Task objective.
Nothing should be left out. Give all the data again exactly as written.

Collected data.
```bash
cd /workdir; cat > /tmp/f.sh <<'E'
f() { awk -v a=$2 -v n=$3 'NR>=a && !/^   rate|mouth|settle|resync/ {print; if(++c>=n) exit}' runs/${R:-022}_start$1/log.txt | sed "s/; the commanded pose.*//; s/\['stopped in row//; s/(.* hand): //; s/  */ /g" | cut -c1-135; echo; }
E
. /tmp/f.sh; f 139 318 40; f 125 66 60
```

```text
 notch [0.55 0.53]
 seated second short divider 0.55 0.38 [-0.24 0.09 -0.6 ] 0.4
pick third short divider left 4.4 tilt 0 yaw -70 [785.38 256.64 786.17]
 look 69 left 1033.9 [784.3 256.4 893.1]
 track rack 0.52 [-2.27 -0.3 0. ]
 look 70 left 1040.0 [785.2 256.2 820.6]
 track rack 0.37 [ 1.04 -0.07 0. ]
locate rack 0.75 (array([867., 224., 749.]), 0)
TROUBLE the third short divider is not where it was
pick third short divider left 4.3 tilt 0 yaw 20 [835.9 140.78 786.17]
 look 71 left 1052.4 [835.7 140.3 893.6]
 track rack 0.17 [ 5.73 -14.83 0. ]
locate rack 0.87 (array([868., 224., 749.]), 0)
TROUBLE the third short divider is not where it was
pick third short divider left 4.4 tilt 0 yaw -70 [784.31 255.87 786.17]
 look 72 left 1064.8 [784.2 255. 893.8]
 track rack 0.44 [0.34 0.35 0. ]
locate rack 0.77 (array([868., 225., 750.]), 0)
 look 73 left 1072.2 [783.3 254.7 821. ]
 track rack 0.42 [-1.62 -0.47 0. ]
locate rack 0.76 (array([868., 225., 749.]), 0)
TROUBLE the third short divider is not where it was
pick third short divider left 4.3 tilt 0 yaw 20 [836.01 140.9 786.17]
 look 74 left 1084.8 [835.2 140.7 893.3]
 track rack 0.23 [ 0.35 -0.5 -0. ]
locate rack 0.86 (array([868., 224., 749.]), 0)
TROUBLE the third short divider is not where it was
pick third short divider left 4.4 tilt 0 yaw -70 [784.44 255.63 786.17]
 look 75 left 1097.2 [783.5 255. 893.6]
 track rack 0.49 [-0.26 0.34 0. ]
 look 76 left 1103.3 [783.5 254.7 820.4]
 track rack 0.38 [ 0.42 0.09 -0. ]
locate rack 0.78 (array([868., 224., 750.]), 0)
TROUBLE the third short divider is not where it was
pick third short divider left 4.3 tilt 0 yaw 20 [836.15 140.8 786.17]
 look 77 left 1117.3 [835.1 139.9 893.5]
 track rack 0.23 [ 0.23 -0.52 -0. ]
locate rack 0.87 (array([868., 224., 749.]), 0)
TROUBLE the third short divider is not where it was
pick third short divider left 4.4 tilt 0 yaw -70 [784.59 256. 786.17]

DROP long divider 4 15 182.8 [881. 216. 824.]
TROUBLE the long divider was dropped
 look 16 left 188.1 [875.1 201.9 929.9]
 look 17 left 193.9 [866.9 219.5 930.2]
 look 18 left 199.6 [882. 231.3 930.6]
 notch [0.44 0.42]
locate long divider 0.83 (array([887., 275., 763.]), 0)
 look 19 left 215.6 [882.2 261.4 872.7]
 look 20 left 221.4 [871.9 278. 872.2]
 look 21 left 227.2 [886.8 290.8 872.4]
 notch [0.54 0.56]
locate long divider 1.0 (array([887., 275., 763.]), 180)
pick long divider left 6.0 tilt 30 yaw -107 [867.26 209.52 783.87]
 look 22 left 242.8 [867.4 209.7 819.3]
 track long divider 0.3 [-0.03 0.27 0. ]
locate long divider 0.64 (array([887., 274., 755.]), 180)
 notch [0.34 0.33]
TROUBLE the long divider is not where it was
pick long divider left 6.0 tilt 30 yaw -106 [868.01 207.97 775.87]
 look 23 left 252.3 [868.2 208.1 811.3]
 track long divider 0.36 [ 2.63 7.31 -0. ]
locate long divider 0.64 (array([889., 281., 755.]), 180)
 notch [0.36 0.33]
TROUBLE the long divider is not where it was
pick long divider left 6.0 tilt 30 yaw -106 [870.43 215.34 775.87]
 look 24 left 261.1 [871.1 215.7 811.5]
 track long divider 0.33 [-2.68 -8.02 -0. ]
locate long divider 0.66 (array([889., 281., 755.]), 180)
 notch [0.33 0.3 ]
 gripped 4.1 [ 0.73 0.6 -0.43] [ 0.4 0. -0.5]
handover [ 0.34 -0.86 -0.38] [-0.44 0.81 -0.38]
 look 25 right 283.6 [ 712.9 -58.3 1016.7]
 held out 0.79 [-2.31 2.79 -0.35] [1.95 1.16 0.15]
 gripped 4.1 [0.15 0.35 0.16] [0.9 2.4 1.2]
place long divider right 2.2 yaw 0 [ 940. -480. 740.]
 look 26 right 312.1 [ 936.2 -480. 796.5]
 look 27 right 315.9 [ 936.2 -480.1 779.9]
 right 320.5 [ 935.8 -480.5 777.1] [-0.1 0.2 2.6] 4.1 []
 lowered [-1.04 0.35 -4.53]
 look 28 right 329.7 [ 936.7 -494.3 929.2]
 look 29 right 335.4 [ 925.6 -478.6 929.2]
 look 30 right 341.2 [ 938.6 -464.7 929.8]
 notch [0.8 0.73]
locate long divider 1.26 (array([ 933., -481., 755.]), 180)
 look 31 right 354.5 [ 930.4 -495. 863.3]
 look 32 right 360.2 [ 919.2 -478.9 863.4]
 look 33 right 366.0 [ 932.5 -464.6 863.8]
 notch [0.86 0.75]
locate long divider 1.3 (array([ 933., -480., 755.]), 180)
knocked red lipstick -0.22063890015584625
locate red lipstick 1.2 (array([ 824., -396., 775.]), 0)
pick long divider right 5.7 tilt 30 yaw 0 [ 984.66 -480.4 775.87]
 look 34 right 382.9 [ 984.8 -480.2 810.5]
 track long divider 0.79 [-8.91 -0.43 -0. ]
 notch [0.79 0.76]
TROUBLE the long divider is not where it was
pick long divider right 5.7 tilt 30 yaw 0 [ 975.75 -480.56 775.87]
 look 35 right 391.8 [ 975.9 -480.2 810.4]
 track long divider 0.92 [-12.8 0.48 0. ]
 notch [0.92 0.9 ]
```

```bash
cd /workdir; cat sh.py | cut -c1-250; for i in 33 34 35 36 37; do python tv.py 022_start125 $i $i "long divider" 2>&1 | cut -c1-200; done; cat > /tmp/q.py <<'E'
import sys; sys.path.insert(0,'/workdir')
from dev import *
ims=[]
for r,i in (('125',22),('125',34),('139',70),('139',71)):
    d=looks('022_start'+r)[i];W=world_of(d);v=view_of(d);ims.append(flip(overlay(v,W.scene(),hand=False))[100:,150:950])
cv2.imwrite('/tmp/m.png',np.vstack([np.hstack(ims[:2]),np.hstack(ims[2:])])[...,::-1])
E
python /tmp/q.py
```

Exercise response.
```bash
cd /workdir; cat > /tmp/f.sh <<'E'
f() { awk -v a=$2 -v n=$3 'NR>=a && !/^   rate|mouth|settle|resync/ {print; if(++c>=n) exit}' runs/${R:-022}_start$1/log.txt | sed "s/; the commanded pose.*//; s/\['stopped in row//; s/(.* hand): //; s/  */ /g" | cut -c1-135; echo; }
E
. /tmp/f.sh; f 139 318 40; f 125 66 60
```

```text
 notch [0.55 0.53]
 seated second short divider 0.55 0.38 [-0.24 0.09 -0.6 ] 0.4
pick third short divider left 4.4 tilt 0 yaw -70 [785.38 256.64 786.17]
 look 69 left 1033.9 [784.3 256.4 893.1]
 track rack 0.52 [-2.27 -0.3 0. ]
 look 70 left 1040.0 [785.2 256.2 820.6]
 track rack 0.37 [ 1.04 -0.07 0. ]
locate rack 0.75 (array([867., 224., 749.]), 0)
TROUBLE the third short divider is not where it was
pick third short divider left 4.3 tilt 0 yaw 20 [835.9 140.78 786.17]
 look 71 left 1052.4 [835.7 140.3 893.6]
 track rack 0.17 [ 5.73 -14.83 0. ]
locate rack 0.87 (array([868., 224., 749.]), 0)
TROUBLE the third short divider is not where it was
pick third short divider left 4.4 tilt 0 yaw -70 [784.31 255.87 786.17]
 look 72 left 1064.8 [784.2 255. 893.8]
 track rack 0.44 [0.34 0.35 0. ]
locate rack 0.77 (array([868., 225., 750.]), 0)
 look 73 left 1072.2 [783.3 254.7 821. ]
 track rack 0.42 [-1.62 -0.47 0. ]
locate rack 0.76 (array([868., 225., 749.]), 0)
TROUBLE the third short divider is not where it was
pick third short divider left 4.3 tilt 0 yaw 20 [836.01 140.9 786.17]
 look 74 left 1084.8 [835.2 140.7 893.3]
 track rack 0.23 [ 0.35 -0.5 -0. ]
locate rack 0.86 (array([868., 224., 749.]), 0)
TROUBLE the third short divider is not where it was
pick third short divider left 4.4 tilt 0 yaw -70 [784.44 255.63 786.17]
 look 75 left 1097.2 [783.5 255. 893.6]
 track rack 0.49 [-0.26 0.34 0. ]
 look 76 left 1103.3 [783.5 254.7 820.4]
 track rack 0.38 [ 0.42 0.09 -0. ]
locate rack 0.78 (array([868., 224., 750.]), 0)
TROUBLE the third short divider is not where it was
pick third short divider left 4.3 tilt 0 yaw 20 [836.15 140.8 786.17]
 look 77 left 1117.3 [835.1 139.9 893.5]
 track rack 0.23 [ 0.23 -0.52 -0. ]
locate rack 0.87 (array([868., 224., 749.]), 0)
TROUBLE the third short divider is not where it was
pick third short divider left 4.4 tilt 0 yaw -70 [784.59 256. 786.17]

DROP long divider 4 15 182.8 [881. 216. 824.]
TROUBLE the long divider was dropped
 look 16 left 188.1 [875.1 201.9 929.9]
 look 17 left 193.9 [866.9 219.5 930.2]
 look 18 left 199.6 [882. 231.3 930.6]
 notch [0.44 0.42]
locate long divider 0.83 (array([887., 275., 763.]), 0)
 look 19 left 215.6 [882.2 261.4 872.7]
 look 20 left 221.4 [871.9 278. 872.2]
 look 21 left 227.2 [886.8 290.8 872.4]
 notch [0.54 0.56]
locate long divider 1.0 (array([887., 275., 763.]), 180)
pick long divider left 6.0 tilt 30 yaw -107 [867.26 209.52 783.87]
 look 22 left 242.8 [867.4 209.7 819.3]
 track long divider 0.3 [-0.03 0.27 0. ]
locate long divider 0.64 (array([887., 274., 755.]), 180)
 notch [0.34 0.33]
TROUBLE the long divider is not where it was
pick long divider left 6.0 tilt 30 yaw -106 [868.01 207.97 775.87]
 look 23 left 252.3 [868.2 208.1 811.3]
 track long divider 0.36 [ 2.63 7.31 -0. ]
locate long divider 0.64 (array([889., 281., 755.]), 180)
 notch [0.36 0.33]
TROUBLE the long divider is not where it was
pick long divider left 6.0 tilt 30 yaw -106 [870.43 215.34 775.87]
 look 24 left 261.1 [871.1 215.7 811.5]
 track long divider 0.33 [-2.68 -8.02 -0. ]
locate long divider 0.66 (array([889., 281., 755.]), 180)
 notch [0.33 0.3 ]
 gripped 4.1 [ 0.73 0.6 -0.43] [ 0.4 0. -0.5]
handover [ 0.34 -0.86 -0.38] [-0.44 0.81 -0.38]
 look 25 right 283.6 [ 712.9 -58.3 1016.7]
 held out 0.79 [-2.31 2.79 -0.35] [1.95 1.16 0.15]
 gripped 4.1 [0.15 0.35 0.16] [0.9 2.4 1.2]
place long divider right 2.2 yaw 0 [ 940. -480. 740.]
 look 26 right 312.1 [ 936.2 -480. 796.5]
 look 27 right 315.9 [ 936.2 -480.1 779.9]
 right 320.5 [ 935.8 -480.5 777.1] [-0.1 0.2 2.6] 4.1 []
 lowered [-1.04 0.35 -4.53]
 look 28 right 329.7 [ 936.7 -494.3 929.2]
 look 29 right 335.4 [ 925.6 -478.6 929.2]
 look 30 right 341.2 [ 938.6 -464.7 929.8]
 notch [0.8 0.73]
locate long divider 1.26 (array([ 933., -481., 755.]), 180)
 look 31 right 354.5 [ 930.4 -495. 863.3]
 look 32 right 360.2 [ 919.2 -478.9 863.4]
 look 33 right 366.0 [ 932.5 -464.6 863.8]
 notch [0.86 0.75]
locate long divider 1.3 (array([ 933., -480., 755.]), 180)
knocked red lipstick -0.22063890015584625
locate red lipstick 1.2 (array([ 824., -396., 775.]), 0)
pick long divider right 5.7 tilt 30 yaw 0 [ 984.66 -480.4 775.87]
 look 34 right 382.9 [ 984.8 -480.2 810.5]
 track long divider 0.79 [-8.91 -0.43 -0. ]
 notch [0.79 0.76]
TROUBLE the long divider is not where it was
pick long divider right 5.7 tilt 30 yaw 0 [ 975.75 -480.56 775.87]
 look 35 right 391.8 [ 975.9 -480.2 810.4]
 track long divider 0.92 [-12.8 0.48 0. ]
 notch [0.92 0.9 ]
```

```bash
cd /workdir; cat sh.py | cut -c1-250; for i in 33 34 35 36 37; do python tv.py 022_start125 $i $i "long divider" 2>&1 | cut -c1-200; done; cat > /tmp/q.py <<'E'
import sys; sys.path.insert(0,'/workdir')
from dev import *
ims=[]
for r,i in (('125',22),('125',34),('139',70),('139',71)):
    d=looks('022_start'+r)[i];W=world_of(d);v=view_of(d);ims.append(flip(overlay(v,W.scene(),hand=False))[100:,150:950])
cv2.imwrite('/tmp/m.png',np.vstack([np.hstack(ims[:2]),np.hstack(ims[2:])])[...,::-1])
E
python /tmp/q.py
```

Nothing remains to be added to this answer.